L’amore cos’è? Quando due persone si innamorano si parla di incanti, di magie, di farfalle sullo stomaco. Sono confuse, appaiono smarrite… una cosa sola sanno – e appare loro come verità universale, totale – ed è il sapere assoluto e incondizionato che quella storia d’amore durerà per sempre. D’altronde siamo abituati a vedere l’amore come passione interminabile, ossessione incommensurabile, qualcosa senza la quale non si può respirare, senza la quale il cuore non batte – o batte a malapena. Ma, ora, non per essere cinici, a parte Cenerentola o Biancaneve quale altra storia d’amore infinita conosciamo? Salvo La Bella Addormentata nel Bosco quale inesauribile unione ci fa sognare, ci fa sbigottire? E se tutto fosse falsato?


Forse noi umani abbiamo proprio bisogno di incantarci ancora, ed ecco perché non vediamo la verità. Una verità scomoda; una verità infelice; una verità che smonta tutti i nostri “cucci cucci”, tutti i nostri cuoricini disegnati in un quaderno e tutti i nostri “per sempre”.
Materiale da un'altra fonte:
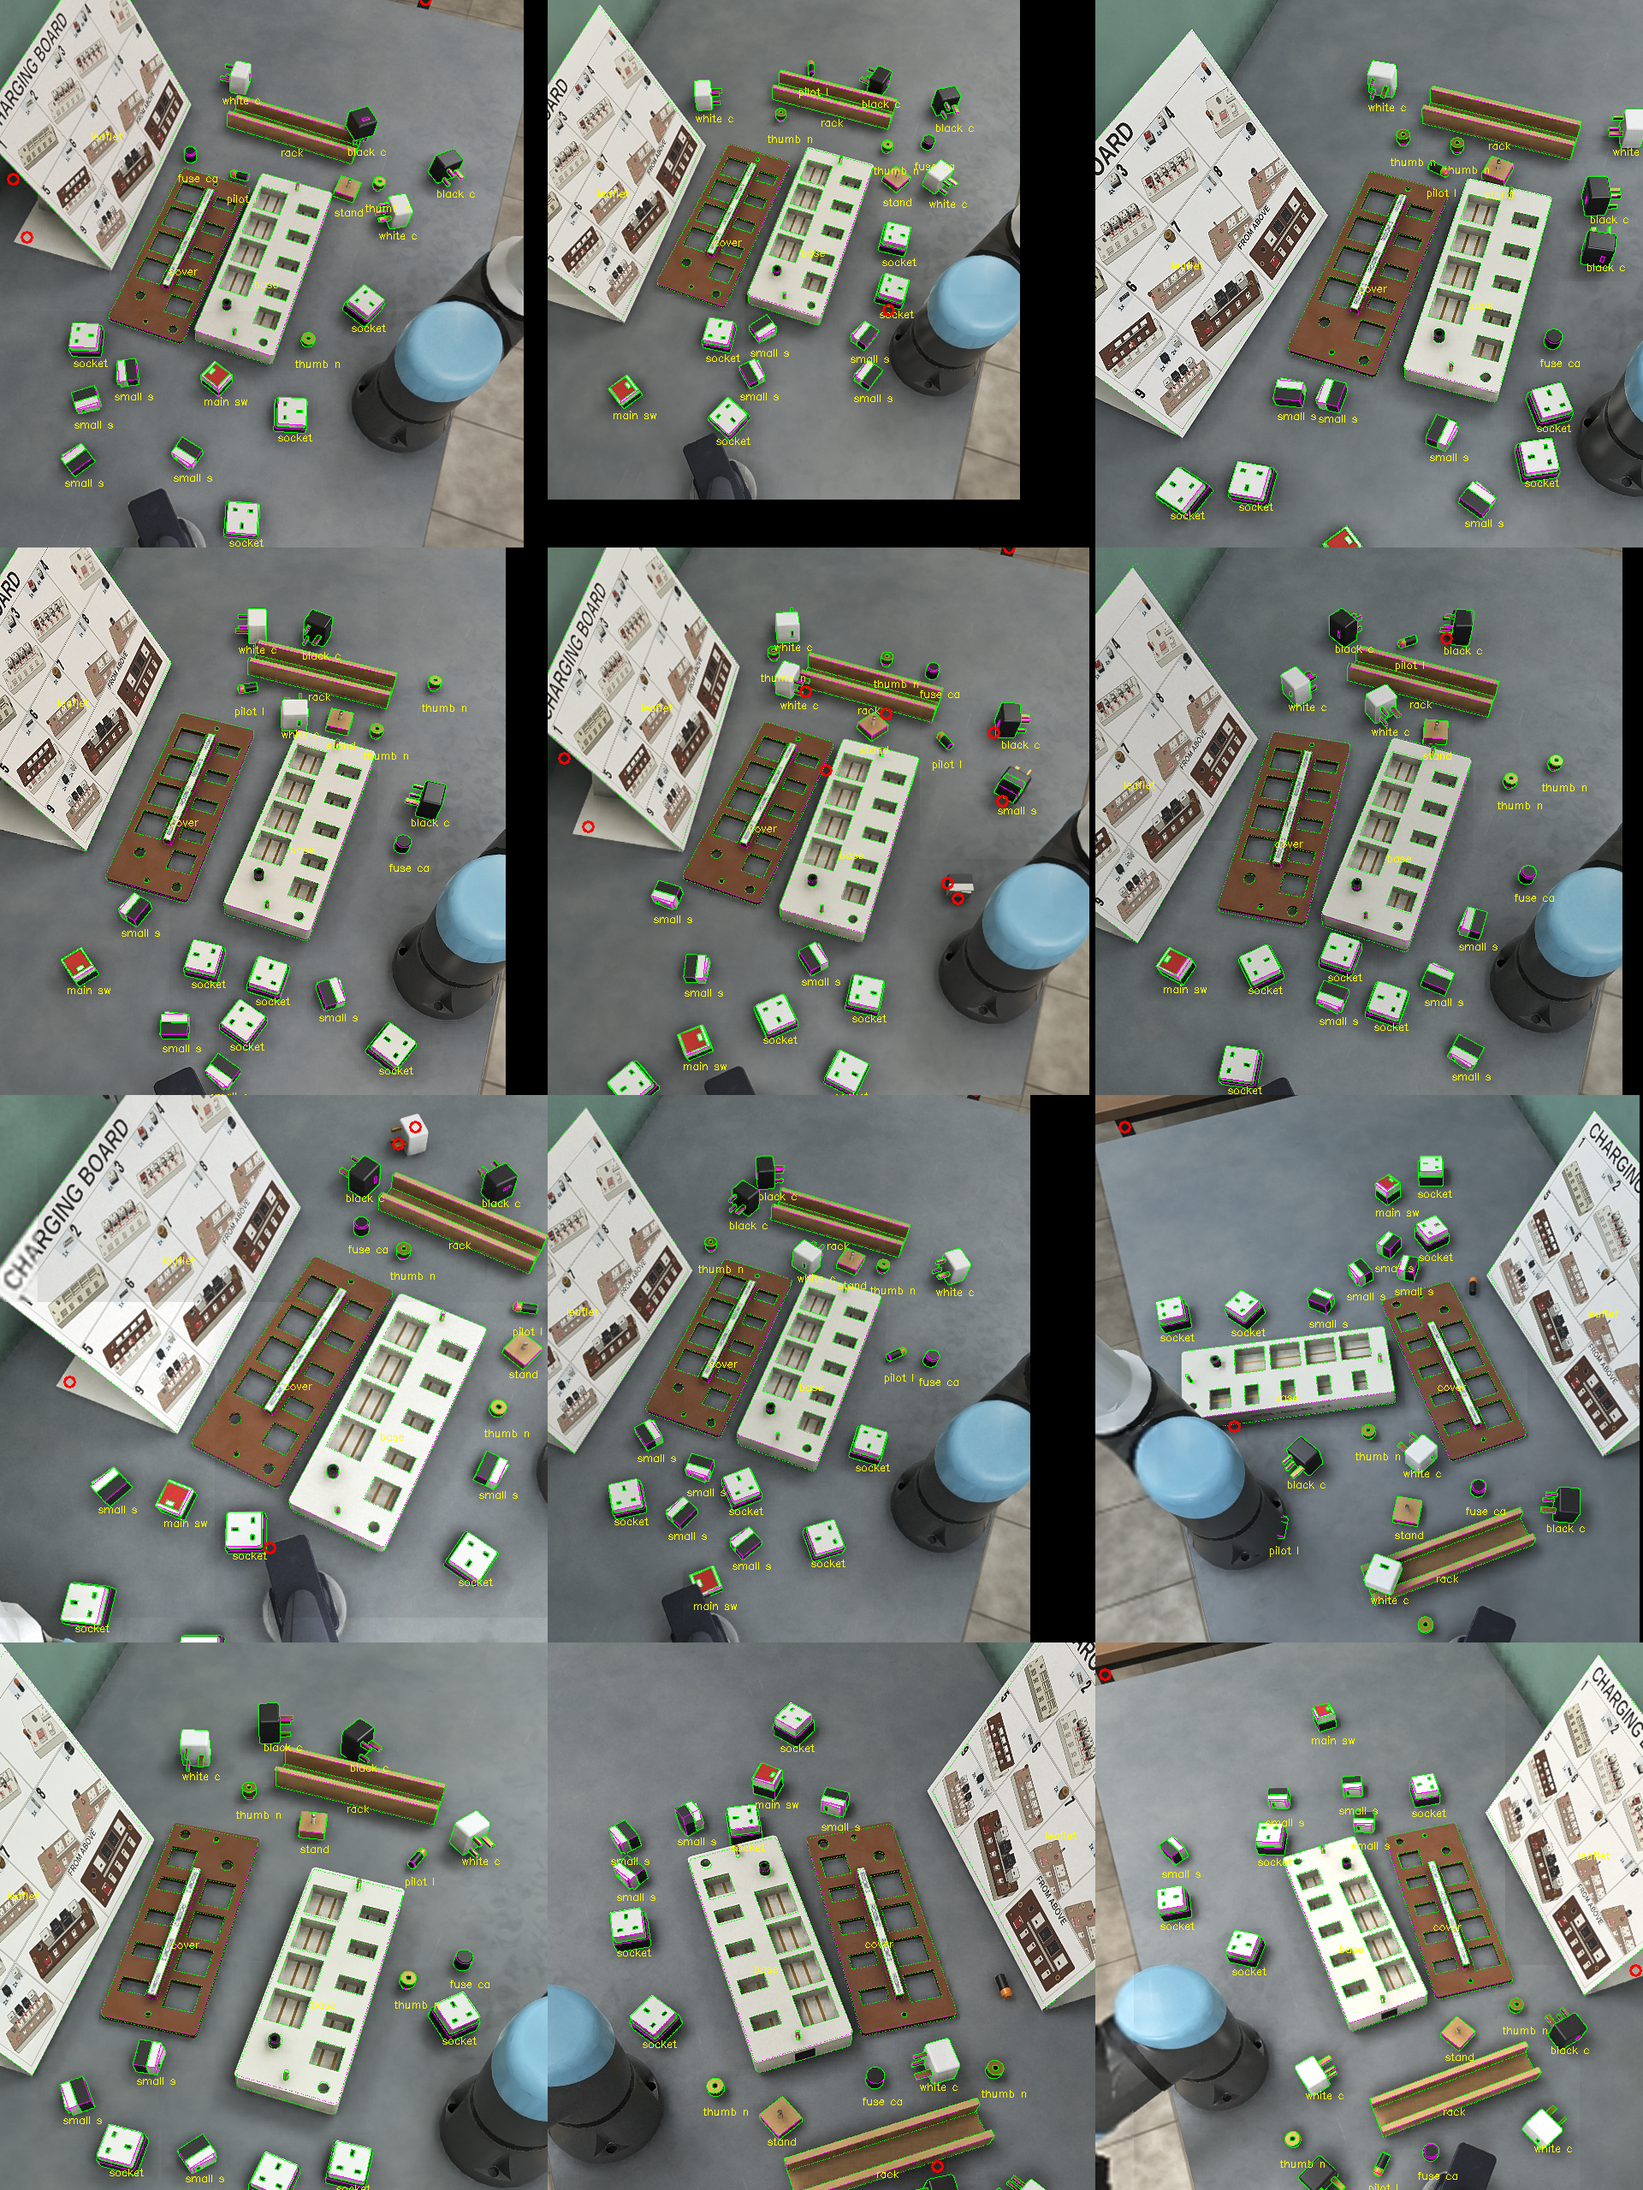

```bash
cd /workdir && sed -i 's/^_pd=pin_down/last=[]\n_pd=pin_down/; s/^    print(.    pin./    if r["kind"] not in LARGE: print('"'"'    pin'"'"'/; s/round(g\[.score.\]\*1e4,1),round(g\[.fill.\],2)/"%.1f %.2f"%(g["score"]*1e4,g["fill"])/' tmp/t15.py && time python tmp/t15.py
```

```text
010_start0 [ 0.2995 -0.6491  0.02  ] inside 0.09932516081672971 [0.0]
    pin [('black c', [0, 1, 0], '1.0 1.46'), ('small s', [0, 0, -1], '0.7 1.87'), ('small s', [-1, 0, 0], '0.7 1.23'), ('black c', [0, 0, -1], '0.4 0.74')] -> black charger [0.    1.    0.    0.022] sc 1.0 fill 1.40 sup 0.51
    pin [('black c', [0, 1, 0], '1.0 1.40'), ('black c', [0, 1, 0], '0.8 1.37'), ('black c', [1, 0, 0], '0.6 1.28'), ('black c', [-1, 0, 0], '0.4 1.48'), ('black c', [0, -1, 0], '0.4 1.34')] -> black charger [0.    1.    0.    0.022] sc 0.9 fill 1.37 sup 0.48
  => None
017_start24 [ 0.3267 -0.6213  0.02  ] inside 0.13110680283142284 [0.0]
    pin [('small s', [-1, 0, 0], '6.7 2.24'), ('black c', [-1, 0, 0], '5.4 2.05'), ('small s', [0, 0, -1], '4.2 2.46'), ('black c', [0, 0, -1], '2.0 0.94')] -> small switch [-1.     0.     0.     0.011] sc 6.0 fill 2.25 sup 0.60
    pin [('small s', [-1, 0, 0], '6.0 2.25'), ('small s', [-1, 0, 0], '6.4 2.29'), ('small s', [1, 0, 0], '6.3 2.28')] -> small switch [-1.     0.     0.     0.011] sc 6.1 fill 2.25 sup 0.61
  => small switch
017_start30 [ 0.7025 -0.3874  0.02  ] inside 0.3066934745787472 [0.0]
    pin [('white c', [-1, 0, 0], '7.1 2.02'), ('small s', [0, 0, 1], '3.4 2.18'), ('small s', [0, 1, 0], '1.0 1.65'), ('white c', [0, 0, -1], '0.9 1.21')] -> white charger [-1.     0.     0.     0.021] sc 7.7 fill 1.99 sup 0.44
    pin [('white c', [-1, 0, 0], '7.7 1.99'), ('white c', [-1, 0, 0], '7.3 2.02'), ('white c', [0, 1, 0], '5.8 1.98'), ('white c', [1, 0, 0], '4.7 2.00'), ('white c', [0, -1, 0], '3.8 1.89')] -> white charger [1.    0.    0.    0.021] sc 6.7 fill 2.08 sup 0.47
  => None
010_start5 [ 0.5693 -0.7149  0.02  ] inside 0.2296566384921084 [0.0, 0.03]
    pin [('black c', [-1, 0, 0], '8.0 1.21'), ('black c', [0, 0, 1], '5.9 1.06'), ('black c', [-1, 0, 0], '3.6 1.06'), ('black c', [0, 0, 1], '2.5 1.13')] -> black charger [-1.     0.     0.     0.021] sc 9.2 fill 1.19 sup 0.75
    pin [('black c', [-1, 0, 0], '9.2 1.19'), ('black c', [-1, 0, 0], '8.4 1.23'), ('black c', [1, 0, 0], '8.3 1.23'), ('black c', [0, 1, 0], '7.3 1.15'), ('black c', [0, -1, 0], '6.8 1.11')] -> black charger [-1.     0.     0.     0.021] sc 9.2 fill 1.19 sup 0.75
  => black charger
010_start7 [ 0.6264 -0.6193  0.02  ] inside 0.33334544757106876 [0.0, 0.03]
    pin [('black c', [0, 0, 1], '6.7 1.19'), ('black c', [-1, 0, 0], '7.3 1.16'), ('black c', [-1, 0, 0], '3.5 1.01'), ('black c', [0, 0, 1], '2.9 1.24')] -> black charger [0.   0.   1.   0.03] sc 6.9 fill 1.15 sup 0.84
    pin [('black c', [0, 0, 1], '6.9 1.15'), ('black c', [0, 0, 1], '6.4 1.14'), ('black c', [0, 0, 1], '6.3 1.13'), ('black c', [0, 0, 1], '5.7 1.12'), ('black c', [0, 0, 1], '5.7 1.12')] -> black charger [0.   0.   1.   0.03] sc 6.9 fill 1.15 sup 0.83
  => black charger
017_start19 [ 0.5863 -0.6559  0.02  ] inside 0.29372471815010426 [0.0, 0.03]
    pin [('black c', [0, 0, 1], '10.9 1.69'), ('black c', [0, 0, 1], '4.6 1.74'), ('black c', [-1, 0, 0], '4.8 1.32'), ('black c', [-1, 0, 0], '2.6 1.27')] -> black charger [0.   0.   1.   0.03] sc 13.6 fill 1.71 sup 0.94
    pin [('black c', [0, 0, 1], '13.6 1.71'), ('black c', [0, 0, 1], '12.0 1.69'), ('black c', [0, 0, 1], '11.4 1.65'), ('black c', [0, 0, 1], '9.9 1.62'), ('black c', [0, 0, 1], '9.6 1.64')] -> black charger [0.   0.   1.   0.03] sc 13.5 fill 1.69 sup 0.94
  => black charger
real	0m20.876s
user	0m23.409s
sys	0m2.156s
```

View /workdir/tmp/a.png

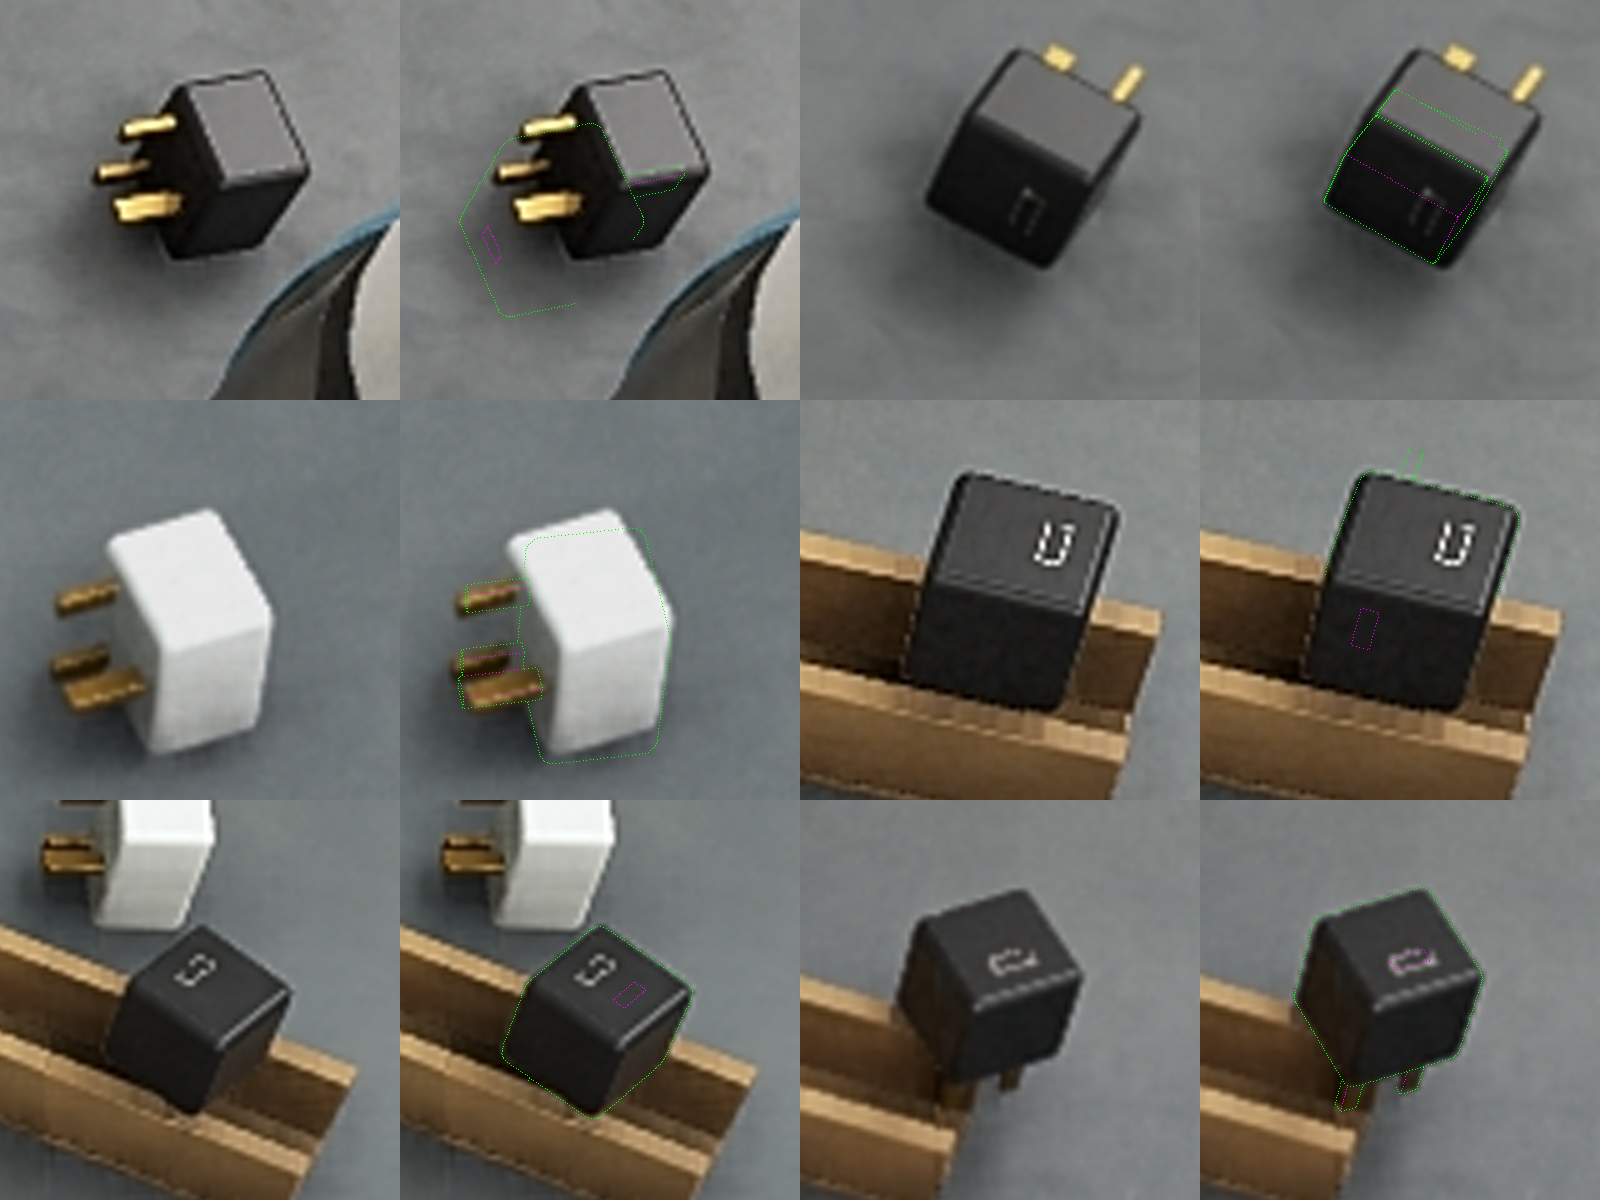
Lido Gedda ce lo dice, e chiaro peraltro: “Quando ci si ferma a riflettere sulla forma primaria di relazione fra gli umani, è facile rendersi conto di come questa sia di natura violenta.”
Con ironia disarmante, ci racconta di caverne e preistoria. Ci narra di un colpo di clava da parte dell’uomo alla donna, come convincimento all’atto riproduttivo. Ci spiega i primitivi modi della donna per prendersi cura dell’uomo, sopravvissuti fino a oggi – “accudimento istintivo della donna: tenere il marito in ordine, comprargli la biancheria intima, calze, mutande, andare insieme a lui quando vuole comprare un abito.” Ci rimarca che la tendenza moderna della donna ad abbronzarsi al mare deriva proprio dal mondo al tempo di gonnellini di pelli e sole e caccia: durante le pause del lavoro, la donna preistorica amava “abbrustolirsi” sotto la luce cocente.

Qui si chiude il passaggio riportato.